Learning Objectives
By the end of this section, you will be able to the following:
- Define electric charge, and describe how the two types of charge interact
- Describe three common situations that generate static electricity
- State the law of conservation of charge
The information presented in this section supports the following AP® learning objectives and science practices:
- 1.B.1.1 The student is able to make claims about natural phenomena based on conservation of electric charge. (S.P. 6.4)
- 1.B.1.2 The student is able to make predictions, using the conservation of electric charge, about the sign and relative quantity of net charge of objects or systems after various charging processes, including conservation of charge in simple circuits. (S.P. 6.4, 7.2)
- 1.B.2.1 The student is able to construct an explanation of the two-charge model of electric charge based on evidence produced through scientific practices. (S.P. 6.4)
- 1.B.3.1 The student is able to challenge the claim that an electric charge smaller than the elementary charge has been isolated. (S.P. 1.5, 6.1, 7.2)
- 5.A.2.1 The student is able to define open and closed systems for everyday situations and apply conservation concepts for energy, charge, and linear momentum to those situations. (S.P. 6.4, 7.2)

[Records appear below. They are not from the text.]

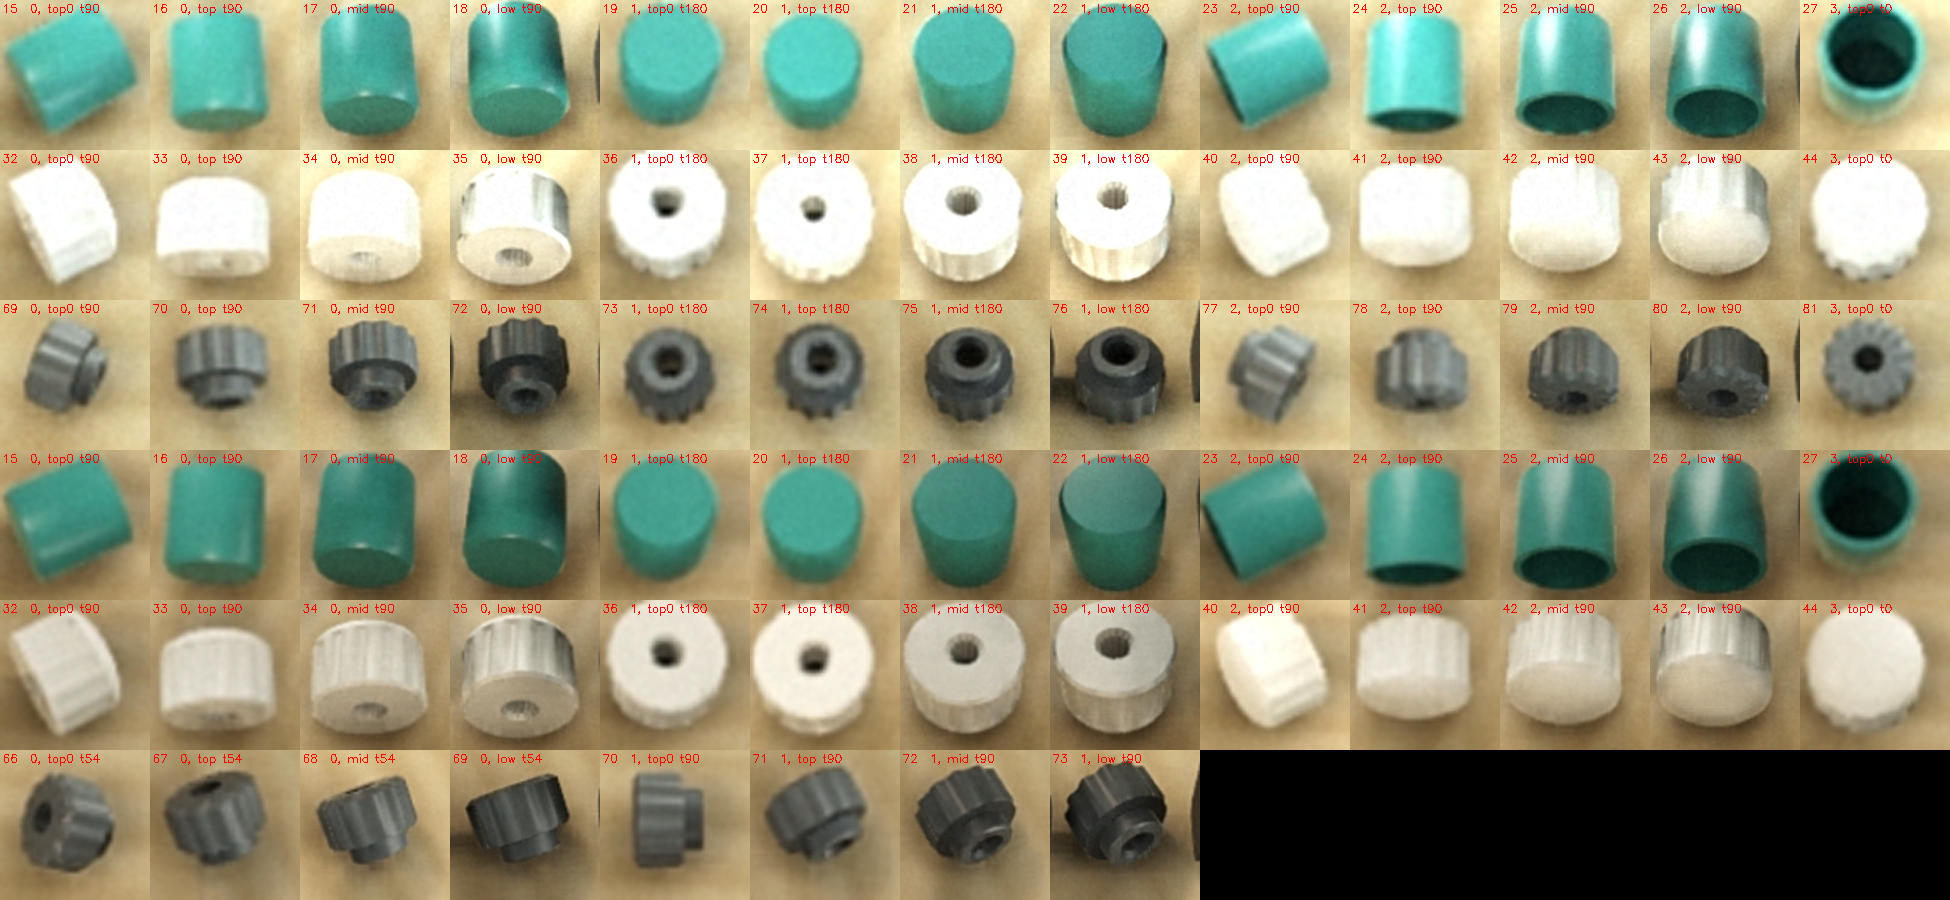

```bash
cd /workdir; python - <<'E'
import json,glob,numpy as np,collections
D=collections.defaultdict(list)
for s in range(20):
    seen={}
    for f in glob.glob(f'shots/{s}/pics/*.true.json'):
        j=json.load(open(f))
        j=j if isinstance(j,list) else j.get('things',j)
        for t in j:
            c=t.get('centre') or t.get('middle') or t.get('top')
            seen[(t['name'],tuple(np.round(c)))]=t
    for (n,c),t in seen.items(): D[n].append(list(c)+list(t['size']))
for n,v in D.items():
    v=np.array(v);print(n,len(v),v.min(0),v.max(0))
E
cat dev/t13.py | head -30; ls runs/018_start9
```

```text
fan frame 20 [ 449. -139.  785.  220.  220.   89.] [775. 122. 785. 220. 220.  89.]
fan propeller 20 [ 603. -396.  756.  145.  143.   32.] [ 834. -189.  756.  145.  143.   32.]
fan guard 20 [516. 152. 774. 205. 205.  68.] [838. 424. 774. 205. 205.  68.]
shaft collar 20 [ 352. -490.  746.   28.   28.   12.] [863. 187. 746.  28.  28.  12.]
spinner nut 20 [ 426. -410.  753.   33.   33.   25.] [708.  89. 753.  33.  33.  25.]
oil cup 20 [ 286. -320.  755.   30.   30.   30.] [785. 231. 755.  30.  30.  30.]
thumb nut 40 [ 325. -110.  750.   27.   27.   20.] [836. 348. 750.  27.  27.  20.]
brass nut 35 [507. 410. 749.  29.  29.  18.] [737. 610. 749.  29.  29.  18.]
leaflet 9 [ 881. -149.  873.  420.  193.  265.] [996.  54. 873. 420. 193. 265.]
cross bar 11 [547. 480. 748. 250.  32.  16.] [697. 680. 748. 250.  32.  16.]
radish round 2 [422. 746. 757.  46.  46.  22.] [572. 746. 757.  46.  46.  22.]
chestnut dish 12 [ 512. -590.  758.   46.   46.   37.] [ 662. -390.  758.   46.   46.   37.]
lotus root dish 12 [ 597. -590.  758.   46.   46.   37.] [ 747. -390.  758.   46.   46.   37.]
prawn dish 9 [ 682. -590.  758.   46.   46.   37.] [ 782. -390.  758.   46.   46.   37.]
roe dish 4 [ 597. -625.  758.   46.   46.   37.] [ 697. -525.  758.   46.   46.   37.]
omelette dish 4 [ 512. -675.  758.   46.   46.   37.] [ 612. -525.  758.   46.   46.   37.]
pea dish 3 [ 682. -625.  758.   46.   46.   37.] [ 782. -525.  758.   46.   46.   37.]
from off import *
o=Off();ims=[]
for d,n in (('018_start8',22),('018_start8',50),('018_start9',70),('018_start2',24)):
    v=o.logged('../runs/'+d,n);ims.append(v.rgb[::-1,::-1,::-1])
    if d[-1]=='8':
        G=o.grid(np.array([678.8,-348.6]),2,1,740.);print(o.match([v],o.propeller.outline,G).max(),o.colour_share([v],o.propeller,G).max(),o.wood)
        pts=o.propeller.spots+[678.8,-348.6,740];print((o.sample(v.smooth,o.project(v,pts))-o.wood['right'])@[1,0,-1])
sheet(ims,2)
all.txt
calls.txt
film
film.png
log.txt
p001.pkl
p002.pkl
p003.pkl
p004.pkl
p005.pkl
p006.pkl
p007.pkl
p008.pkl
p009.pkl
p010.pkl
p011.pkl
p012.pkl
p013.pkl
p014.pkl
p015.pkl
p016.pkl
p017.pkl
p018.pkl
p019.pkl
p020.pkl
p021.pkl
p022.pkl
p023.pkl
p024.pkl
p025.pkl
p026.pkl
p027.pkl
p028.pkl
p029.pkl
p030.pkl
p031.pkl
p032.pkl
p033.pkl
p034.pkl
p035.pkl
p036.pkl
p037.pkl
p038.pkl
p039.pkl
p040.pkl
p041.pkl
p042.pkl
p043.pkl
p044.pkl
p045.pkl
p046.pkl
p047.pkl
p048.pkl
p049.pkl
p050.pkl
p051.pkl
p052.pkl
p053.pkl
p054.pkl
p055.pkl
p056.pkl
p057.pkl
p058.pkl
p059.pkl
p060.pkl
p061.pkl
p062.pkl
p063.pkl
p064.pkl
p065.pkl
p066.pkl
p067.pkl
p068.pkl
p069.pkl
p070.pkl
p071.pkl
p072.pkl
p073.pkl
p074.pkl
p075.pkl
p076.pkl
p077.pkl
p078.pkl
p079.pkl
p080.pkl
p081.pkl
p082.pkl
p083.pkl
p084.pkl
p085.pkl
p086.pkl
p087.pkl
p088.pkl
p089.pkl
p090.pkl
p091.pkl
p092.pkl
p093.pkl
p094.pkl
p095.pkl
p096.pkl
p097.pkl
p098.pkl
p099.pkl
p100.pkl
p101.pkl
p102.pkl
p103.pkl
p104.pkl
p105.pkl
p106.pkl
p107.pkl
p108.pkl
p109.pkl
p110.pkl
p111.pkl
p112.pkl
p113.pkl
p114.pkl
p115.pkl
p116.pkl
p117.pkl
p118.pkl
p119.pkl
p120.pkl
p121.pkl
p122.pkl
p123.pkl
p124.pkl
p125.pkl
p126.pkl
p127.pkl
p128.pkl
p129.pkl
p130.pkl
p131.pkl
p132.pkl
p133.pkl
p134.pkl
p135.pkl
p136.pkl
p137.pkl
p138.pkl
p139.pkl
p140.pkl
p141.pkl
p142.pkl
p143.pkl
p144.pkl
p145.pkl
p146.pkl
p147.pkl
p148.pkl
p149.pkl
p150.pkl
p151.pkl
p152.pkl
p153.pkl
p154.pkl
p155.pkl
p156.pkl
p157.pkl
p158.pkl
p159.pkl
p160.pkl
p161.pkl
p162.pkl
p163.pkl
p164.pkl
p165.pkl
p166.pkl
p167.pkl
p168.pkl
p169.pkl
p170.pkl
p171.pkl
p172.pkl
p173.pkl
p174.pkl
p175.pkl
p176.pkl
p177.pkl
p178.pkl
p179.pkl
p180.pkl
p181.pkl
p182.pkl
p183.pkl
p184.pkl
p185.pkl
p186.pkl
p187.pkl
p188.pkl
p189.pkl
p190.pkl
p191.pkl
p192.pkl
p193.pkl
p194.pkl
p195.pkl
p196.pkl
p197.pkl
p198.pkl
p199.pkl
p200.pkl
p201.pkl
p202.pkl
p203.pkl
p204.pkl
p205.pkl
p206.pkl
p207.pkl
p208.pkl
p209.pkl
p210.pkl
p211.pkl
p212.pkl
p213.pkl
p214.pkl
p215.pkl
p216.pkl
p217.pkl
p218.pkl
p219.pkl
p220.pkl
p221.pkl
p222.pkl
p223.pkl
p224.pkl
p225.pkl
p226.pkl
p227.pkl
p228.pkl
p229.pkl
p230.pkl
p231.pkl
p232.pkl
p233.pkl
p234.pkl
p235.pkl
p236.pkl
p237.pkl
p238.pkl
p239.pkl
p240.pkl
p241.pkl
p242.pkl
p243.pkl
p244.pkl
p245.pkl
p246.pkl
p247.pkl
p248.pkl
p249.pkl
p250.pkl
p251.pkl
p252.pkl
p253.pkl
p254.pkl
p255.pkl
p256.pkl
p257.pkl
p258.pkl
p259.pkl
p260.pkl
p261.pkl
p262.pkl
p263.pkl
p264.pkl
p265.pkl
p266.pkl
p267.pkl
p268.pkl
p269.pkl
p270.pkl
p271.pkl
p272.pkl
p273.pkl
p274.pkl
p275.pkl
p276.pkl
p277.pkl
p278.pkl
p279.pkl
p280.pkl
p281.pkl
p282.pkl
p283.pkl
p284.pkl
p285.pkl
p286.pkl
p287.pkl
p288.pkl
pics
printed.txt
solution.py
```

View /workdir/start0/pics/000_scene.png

- 5.C.2.1 The student is able to predict electric charges on objects within a system by application of the principle of charge conservation within a system. (S.P. 6.4)
- 5.C.2.2 The student is able to design a plan to collect data on the electrical charging of objects and electric charge induction on neutral objects and qualitatively analyze that data. (S.P. 4.2, 5.1)

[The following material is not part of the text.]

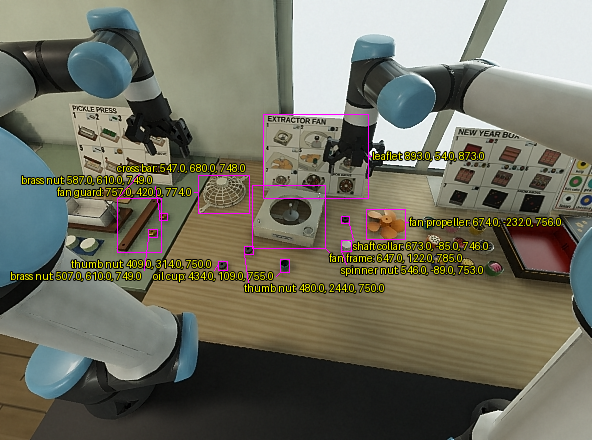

- 5.C.2.3 The student is able to justify the selection of data relevant to an investigation of the electrical charging of objects and electric charge induction on neutral objects. (S.P. 4.1)
What makes plastic wrap cling? Static electricity. Not only are applications of static electricity common these days, its existence has been known since ancient times. The first record of its effects dates to ancient Greeks who noted more than 500 years B.C. that polishing amber temporarily enabled it to attract bits of straw (see Figure 1.3). The very word electric derives from the Greek word for amber, electron.
Many of the characteristics of static electricity can be explored by rubbing things together. Rubbing creates the spark you get from walking across a wool carpet, for example. Static cling generated in a clothes dryer and the attraction of straw to recently polished amber also result from rubbing. Similarly, lightning results from air movements under certain weather conditions. You can also rub a balloon on your hair, and the static electricity created can then make the balloon cling to a wall. We also have to be cautious of static electricity, especially in dry climates. When we pump gasoline, we are warned to discharge ourselves—after sliding across the seat—on a metal surface before grabbing the gas nozzle. Attendants in hospital operating rooms must wear booties with aluminum foil on the bottoms to avoid creating sparks which may ignite the oxygen being used.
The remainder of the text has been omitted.